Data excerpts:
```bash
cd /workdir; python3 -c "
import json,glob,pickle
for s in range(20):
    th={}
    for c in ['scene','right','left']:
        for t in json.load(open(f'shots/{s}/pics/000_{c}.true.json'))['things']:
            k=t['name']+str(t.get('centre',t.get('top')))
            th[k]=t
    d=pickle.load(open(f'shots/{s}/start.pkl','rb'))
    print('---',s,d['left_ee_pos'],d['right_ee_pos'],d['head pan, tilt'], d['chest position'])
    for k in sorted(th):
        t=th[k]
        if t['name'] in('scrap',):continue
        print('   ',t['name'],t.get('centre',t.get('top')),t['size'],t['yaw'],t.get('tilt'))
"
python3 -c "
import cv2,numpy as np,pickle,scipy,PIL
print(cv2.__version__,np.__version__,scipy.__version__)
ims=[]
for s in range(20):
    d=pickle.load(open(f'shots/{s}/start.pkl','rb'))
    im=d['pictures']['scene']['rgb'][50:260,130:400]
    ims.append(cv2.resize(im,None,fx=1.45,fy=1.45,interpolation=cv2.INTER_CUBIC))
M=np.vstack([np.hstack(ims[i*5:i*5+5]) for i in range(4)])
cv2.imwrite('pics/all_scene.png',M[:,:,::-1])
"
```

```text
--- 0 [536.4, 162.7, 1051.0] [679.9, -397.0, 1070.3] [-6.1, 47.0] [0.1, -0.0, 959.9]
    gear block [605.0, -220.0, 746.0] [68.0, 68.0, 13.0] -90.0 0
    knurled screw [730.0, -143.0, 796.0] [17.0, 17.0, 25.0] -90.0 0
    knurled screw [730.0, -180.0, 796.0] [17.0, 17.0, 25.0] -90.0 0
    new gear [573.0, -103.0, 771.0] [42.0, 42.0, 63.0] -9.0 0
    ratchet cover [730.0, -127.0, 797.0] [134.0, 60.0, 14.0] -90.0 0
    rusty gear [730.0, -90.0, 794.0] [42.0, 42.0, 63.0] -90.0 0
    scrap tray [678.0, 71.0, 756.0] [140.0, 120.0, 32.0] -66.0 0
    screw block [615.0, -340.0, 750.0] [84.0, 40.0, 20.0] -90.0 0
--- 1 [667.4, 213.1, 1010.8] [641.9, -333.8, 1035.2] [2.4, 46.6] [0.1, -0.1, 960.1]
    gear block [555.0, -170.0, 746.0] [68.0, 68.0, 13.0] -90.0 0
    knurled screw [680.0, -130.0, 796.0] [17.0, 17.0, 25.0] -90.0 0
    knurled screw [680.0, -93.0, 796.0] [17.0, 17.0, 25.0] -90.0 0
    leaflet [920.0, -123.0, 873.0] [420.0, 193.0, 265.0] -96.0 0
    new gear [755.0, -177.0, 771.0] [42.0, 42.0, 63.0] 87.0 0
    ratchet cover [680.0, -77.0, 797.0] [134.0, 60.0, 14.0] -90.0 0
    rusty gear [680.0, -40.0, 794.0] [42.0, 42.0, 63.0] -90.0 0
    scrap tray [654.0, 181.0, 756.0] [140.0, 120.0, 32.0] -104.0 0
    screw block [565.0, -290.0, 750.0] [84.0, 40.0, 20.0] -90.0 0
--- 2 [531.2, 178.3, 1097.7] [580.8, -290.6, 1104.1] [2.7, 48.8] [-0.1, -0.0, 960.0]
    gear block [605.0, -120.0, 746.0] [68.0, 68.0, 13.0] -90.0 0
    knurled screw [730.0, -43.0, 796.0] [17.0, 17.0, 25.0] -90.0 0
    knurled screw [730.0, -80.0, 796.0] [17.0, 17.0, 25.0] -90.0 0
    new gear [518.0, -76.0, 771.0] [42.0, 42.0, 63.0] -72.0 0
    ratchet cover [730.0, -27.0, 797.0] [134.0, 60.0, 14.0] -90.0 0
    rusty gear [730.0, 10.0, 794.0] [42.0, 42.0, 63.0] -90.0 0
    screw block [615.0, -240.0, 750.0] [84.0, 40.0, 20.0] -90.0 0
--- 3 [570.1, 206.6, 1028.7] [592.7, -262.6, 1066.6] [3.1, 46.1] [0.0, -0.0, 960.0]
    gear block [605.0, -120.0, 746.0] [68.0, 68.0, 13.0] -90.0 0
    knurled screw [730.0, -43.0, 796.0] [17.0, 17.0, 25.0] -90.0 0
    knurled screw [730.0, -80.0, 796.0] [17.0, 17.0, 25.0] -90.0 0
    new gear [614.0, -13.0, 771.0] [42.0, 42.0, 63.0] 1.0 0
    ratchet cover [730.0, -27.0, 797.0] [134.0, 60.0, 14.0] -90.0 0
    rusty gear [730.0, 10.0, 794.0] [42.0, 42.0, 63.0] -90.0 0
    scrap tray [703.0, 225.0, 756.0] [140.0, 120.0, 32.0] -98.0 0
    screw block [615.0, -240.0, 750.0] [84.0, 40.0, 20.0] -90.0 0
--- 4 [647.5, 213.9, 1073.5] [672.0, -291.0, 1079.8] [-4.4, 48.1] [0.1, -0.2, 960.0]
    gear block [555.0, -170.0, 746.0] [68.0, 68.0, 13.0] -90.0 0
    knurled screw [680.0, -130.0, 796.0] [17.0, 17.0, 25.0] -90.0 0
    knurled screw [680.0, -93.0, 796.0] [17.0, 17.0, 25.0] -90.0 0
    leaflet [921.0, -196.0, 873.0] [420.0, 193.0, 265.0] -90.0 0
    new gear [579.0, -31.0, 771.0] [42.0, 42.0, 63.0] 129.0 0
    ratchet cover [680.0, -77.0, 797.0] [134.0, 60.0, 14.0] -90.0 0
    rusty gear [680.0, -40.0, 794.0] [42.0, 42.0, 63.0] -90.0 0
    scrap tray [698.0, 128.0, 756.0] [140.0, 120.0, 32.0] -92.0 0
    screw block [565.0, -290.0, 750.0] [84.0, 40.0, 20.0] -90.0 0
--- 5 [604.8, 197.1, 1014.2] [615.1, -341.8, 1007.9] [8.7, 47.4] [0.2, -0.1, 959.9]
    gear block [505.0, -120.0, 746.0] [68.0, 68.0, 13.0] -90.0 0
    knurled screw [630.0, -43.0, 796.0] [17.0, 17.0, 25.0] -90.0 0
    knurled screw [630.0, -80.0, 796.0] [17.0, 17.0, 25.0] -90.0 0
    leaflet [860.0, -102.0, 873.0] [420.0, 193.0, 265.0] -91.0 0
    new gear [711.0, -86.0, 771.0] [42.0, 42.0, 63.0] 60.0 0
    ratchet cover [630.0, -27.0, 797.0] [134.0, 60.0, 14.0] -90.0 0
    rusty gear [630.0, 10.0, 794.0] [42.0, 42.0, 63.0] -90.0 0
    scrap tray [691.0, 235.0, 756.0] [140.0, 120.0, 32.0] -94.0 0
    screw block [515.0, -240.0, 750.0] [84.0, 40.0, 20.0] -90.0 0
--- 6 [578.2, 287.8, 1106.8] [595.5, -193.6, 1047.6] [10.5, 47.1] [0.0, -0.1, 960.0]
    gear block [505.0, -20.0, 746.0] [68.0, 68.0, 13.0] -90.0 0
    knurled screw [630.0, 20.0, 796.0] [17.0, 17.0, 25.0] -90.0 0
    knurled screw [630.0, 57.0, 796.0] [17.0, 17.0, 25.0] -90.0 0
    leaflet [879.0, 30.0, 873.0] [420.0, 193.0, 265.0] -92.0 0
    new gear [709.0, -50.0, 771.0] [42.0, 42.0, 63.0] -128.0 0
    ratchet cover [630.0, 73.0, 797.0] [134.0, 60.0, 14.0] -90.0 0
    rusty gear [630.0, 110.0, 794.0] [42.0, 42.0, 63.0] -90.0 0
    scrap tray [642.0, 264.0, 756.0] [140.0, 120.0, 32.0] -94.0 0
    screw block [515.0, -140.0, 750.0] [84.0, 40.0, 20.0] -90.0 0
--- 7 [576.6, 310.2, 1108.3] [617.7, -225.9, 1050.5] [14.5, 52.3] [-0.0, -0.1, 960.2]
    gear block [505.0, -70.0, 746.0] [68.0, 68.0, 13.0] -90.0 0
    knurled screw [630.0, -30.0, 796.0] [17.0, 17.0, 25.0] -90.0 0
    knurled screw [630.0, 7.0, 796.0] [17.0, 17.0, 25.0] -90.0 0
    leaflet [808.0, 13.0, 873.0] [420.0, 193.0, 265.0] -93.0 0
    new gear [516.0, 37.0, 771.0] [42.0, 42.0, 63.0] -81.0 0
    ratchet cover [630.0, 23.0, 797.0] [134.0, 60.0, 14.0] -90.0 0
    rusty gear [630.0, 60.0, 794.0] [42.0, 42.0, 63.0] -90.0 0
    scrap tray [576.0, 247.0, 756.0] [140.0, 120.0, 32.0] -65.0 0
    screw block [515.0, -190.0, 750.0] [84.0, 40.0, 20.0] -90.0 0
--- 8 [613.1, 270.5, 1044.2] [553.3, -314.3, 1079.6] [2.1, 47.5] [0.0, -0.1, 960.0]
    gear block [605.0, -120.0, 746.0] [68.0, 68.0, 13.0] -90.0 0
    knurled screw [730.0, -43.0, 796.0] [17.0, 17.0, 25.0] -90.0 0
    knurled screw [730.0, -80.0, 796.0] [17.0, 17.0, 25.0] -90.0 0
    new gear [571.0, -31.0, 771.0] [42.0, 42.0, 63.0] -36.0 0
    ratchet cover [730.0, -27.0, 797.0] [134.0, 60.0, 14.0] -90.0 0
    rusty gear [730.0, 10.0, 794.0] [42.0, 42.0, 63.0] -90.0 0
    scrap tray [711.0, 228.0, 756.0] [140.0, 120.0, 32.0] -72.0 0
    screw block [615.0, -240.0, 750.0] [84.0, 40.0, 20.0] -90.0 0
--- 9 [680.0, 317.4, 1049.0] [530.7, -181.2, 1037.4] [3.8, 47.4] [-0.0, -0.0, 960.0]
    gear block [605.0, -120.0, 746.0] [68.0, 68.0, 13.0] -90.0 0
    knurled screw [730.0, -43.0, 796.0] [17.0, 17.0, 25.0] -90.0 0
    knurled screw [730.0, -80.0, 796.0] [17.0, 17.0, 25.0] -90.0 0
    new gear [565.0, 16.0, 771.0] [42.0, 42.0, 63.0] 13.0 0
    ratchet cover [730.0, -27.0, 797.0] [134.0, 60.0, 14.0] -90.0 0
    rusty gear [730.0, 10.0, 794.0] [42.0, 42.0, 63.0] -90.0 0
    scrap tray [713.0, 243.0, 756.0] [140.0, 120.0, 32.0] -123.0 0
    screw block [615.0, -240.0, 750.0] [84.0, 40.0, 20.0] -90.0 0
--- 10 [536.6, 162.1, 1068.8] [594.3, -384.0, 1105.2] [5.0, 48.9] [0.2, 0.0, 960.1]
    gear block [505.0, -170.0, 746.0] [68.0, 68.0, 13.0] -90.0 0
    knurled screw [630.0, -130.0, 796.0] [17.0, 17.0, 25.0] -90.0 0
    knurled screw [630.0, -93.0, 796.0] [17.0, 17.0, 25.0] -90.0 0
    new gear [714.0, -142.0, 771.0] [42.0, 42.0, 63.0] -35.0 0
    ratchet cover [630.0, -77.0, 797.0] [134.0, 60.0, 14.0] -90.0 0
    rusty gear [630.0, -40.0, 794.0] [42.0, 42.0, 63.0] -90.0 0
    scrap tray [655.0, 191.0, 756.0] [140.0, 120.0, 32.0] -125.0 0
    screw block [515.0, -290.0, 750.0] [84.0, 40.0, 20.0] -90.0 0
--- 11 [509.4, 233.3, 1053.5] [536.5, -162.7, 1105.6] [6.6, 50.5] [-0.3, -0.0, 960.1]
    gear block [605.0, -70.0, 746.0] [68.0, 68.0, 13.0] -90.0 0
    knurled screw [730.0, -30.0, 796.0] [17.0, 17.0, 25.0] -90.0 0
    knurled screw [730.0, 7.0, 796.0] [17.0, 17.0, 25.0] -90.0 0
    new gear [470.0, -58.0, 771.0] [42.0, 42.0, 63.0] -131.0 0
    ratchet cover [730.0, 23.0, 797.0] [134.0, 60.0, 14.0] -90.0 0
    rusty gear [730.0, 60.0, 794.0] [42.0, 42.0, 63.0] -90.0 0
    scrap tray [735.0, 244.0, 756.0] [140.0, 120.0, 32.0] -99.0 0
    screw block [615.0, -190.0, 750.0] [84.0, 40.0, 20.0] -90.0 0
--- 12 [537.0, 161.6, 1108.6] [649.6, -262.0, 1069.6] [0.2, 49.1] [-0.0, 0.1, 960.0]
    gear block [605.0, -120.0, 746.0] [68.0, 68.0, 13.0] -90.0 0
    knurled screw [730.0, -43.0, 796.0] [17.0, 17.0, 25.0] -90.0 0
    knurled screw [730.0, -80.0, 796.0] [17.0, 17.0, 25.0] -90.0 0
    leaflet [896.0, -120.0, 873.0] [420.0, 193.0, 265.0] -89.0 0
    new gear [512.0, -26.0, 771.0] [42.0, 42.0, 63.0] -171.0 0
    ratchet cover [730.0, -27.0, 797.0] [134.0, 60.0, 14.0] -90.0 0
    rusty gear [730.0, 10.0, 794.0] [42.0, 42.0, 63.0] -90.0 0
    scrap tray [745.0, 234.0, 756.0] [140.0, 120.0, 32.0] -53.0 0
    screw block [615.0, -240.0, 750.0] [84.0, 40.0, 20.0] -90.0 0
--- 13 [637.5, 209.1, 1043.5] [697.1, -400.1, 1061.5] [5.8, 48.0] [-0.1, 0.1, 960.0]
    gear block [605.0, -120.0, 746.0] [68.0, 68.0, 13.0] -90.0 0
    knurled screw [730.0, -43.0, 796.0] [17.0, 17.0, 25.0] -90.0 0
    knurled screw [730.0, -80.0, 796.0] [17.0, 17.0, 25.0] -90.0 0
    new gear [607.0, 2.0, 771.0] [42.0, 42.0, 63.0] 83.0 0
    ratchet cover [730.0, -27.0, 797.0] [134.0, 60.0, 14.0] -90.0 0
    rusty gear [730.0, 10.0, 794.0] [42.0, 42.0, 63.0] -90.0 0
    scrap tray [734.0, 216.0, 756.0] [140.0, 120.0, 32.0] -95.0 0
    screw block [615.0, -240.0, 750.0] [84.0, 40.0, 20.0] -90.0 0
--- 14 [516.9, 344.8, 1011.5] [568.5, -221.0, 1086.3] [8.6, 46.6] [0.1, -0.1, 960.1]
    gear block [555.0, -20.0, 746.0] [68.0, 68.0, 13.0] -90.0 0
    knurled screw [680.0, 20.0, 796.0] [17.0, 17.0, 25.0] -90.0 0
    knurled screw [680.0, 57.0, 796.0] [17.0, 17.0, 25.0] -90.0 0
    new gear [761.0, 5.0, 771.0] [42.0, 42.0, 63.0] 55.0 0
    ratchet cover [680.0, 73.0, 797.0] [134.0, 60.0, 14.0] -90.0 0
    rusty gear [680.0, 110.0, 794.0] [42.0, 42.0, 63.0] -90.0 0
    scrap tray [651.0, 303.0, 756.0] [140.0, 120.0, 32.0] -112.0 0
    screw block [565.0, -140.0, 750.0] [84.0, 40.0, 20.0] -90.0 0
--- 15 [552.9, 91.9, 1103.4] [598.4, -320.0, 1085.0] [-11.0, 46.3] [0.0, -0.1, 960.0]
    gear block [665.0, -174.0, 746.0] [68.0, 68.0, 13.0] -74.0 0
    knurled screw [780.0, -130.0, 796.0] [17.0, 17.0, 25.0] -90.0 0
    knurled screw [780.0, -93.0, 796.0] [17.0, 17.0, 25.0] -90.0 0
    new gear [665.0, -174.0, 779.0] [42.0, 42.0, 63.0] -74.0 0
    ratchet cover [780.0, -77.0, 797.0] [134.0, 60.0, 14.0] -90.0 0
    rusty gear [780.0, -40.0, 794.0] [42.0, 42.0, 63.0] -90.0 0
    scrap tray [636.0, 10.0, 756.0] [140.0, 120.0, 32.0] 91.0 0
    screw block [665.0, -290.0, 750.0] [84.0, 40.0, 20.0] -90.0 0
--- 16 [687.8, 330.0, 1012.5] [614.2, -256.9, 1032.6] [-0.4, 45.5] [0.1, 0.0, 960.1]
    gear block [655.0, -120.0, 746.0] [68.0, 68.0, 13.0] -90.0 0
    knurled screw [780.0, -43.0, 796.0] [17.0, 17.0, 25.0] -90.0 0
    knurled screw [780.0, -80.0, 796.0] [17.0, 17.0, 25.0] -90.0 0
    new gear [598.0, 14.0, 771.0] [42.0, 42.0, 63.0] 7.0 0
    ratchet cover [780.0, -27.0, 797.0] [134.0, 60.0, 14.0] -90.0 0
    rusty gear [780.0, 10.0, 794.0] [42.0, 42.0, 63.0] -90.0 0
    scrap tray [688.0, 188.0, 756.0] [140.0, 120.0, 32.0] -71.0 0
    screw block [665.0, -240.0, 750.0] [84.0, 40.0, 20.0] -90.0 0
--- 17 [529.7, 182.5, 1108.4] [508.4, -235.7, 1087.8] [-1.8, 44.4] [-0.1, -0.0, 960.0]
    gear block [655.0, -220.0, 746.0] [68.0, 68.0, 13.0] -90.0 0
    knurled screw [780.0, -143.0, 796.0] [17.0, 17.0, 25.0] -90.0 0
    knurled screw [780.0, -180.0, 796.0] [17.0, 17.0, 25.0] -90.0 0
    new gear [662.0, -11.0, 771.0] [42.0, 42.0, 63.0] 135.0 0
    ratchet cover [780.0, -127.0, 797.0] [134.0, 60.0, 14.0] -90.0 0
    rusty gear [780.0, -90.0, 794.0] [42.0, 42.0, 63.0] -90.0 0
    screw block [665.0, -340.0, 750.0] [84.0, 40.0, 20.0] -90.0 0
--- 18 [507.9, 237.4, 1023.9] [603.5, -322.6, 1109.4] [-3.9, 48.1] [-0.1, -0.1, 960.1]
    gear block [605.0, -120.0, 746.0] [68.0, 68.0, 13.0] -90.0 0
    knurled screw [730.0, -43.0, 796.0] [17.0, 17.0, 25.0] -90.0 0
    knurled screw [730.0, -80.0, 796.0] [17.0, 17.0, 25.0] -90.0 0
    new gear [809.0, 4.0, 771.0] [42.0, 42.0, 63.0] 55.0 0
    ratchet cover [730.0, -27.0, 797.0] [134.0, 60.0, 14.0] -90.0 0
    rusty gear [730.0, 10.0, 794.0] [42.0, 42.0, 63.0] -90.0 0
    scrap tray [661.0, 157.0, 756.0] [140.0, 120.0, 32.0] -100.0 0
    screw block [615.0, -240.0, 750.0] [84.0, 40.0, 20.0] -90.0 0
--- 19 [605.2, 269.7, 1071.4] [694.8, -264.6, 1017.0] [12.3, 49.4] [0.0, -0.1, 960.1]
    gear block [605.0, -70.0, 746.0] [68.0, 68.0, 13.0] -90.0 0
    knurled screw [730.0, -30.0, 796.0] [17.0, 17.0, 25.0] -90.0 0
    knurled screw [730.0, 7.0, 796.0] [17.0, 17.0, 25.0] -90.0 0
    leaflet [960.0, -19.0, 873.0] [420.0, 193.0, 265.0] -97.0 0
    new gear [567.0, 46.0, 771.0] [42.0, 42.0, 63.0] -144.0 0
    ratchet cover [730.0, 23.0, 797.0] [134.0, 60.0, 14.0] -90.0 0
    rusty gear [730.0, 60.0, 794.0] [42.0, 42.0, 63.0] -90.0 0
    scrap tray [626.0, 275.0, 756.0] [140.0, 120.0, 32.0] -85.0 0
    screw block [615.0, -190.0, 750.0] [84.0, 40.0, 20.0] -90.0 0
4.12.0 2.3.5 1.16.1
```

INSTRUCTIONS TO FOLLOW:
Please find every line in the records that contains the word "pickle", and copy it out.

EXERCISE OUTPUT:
import json,glob,pickle
    d=pickle.load(open(f'shots/{s}/start.pkl','rb'))
import cv2,numpy as np,pickle,scipy,PIL
    d=pickle.load(open(f'shots/{s}/start.pkl','rb'))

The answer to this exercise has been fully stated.